Produksi kedelai di Kabupaten Sumbawa saat ini masih terbatas dalam memenuhi proyeksi kebutuhan konsumsi penduduk Nusa Tenggara Barat pada tahun 2025. Pada tahun 2008 Kabupaten Sumbawa hanya mampu memproduksi kedelai sebanyak 7.893 ton sedangkan proyeksi kebutuhan konsumsi sebanyak 46.358 ton, sehingga masih berpeluang untuk meningkatkan jumlah produksi sekitar lebih dari 38.000 ton sampai dengan tahun 2025. Pengembangan kedelai mencakup wilayah yang lebih luas dibandingkan dengan komoditas lainnya.
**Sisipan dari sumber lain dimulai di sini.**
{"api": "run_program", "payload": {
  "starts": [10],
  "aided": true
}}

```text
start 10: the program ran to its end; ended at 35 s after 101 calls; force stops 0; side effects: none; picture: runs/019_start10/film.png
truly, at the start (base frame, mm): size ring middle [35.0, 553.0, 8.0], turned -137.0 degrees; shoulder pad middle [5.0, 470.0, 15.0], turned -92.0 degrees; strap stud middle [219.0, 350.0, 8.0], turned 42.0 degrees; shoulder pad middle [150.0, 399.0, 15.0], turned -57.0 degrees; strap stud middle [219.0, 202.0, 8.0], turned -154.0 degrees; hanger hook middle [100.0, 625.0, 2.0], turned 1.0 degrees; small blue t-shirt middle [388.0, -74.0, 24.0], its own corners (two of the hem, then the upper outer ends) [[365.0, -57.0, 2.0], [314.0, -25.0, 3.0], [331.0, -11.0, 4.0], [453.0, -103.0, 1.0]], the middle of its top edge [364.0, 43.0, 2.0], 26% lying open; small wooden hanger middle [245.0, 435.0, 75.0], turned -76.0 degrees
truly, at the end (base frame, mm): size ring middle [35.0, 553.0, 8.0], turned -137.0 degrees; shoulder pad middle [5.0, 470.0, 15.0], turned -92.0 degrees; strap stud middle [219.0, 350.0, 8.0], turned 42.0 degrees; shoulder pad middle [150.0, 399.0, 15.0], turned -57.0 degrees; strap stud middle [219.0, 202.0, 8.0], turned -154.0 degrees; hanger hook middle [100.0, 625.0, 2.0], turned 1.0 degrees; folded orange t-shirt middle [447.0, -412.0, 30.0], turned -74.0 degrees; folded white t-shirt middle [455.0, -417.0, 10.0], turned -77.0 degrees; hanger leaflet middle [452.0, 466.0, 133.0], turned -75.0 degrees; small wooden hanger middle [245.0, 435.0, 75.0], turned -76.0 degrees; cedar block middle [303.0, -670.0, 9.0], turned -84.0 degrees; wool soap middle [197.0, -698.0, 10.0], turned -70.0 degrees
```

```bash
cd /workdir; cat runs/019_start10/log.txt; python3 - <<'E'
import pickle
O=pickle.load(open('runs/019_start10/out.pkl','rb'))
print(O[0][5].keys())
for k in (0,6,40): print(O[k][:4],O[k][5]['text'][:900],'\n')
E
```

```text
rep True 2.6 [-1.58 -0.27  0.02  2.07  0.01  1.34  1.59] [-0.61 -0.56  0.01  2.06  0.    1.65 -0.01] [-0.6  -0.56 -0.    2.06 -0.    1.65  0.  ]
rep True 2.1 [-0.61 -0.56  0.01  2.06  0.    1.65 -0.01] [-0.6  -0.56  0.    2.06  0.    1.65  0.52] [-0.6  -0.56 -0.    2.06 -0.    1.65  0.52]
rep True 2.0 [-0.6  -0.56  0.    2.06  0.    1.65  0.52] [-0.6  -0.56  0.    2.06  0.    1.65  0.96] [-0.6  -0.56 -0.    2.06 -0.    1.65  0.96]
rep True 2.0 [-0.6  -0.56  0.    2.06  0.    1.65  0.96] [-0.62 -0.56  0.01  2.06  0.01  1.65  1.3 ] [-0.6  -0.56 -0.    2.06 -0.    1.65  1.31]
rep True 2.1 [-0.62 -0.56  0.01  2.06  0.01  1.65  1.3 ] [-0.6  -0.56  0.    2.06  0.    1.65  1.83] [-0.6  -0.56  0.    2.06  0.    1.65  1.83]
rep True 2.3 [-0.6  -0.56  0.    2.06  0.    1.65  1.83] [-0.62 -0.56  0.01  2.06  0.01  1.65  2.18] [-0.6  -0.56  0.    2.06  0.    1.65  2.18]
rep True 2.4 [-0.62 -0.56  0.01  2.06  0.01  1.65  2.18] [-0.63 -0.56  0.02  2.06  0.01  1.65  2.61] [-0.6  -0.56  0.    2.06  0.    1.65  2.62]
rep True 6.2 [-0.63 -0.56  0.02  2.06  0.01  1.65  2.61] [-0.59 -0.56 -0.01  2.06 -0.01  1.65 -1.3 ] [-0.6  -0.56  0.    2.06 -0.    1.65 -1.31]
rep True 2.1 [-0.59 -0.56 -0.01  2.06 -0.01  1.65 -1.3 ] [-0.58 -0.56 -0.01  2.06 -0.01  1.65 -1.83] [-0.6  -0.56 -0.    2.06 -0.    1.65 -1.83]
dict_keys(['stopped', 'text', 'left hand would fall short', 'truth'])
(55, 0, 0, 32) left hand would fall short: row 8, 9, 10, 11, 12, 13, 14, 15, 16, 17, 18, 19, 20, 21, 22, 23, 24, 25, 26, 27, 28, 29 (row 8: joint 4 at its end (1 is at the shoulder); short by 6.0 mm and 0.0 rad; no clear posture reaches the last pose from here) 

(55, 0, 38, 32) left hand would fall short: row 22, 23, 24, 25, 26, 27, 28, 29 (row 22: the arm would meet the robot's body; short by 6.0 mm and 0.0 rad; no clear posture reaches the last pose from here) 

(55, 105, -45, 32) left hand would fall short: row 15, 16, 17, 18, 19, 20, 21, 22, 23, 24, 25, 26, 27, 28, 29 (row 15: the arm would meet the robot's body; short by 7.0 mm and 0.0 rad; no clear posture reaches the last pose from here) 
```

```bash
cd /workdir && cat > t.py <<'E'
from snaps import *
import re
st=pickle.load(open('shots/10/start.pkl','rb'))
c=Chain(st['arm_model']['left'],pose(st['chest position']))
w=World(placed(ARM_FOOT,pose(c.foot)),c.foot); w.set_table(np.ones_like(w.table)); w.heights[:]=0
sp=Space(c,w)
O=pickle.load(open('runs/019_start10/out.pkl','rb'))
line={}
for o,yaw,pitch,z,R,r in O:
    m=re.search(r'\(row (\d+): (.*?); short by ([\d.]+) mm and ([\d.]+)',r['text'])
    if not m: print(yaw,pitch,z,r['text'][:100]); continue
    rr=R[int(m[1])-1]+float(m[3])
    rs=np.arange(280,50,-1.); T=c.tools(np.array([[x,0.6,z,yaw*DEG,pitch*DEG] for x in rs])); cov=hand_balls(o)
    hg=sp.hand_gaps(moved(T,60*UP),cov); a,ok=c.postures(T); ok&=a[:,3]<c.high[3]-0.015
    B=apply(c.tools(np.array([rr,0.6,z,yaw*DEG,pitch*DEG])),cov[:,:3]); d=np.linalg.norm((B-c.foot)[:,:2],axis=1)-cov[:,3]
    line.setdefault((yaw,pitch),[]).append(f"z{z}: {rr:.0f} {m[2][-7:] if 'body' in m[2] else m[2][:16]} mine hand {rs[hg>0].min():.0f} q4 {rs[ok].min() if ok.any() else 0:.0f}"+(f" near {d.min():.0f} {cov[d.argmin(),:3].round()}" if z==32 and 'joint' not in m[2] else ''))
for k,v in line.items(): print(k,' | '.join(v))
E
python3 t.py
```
Karena luas areal panen di masing-masing wilayah tersebut masih kecil, maka diperlukan upaya lebih intensif untuk meningkatkan preferensi petani dalam mengusahakannya. Misalnya dengan menerapkan pola tumpang sari dengan tanaman lain seperti jagung maupun cabe rawit Suparto et al. 2007. Peningkatan areal panen masih dimungkinkan dengan ekstensifikasi. Produktivitas yang masih rendah juga perlu ditingkatkan dengan intensifikasi penggunaan benih unggul dan penerapan teknologi budidaya seperti penggunaan mulsa jerami untuk mempertahankan kelembaban tanah serta menggalakkan sistem pompa air baik untuk air permukaan maupun air tanah karena keterbatasan ketersediaan air. Wilayah pengembangan kedelai meliputi Kecamatan Utan 1.130 ha, Alas Barat 835 ha, Alas 814 ha, Lantung 704 ha, Buer 701 ha, Empang 530 ha, Ropang 495 ha, Rhee 473 ha, Lenangguar 224 ha, dan Tarano 210 ha. Total luas penggunaan untuk kedelai pada sepuluh kecamatan tersebut sebesar 6.116 ha atau 15,7 persen dari kebutuhan areal di Nusa Tenggara Barat yang mencapai 39.287 ha.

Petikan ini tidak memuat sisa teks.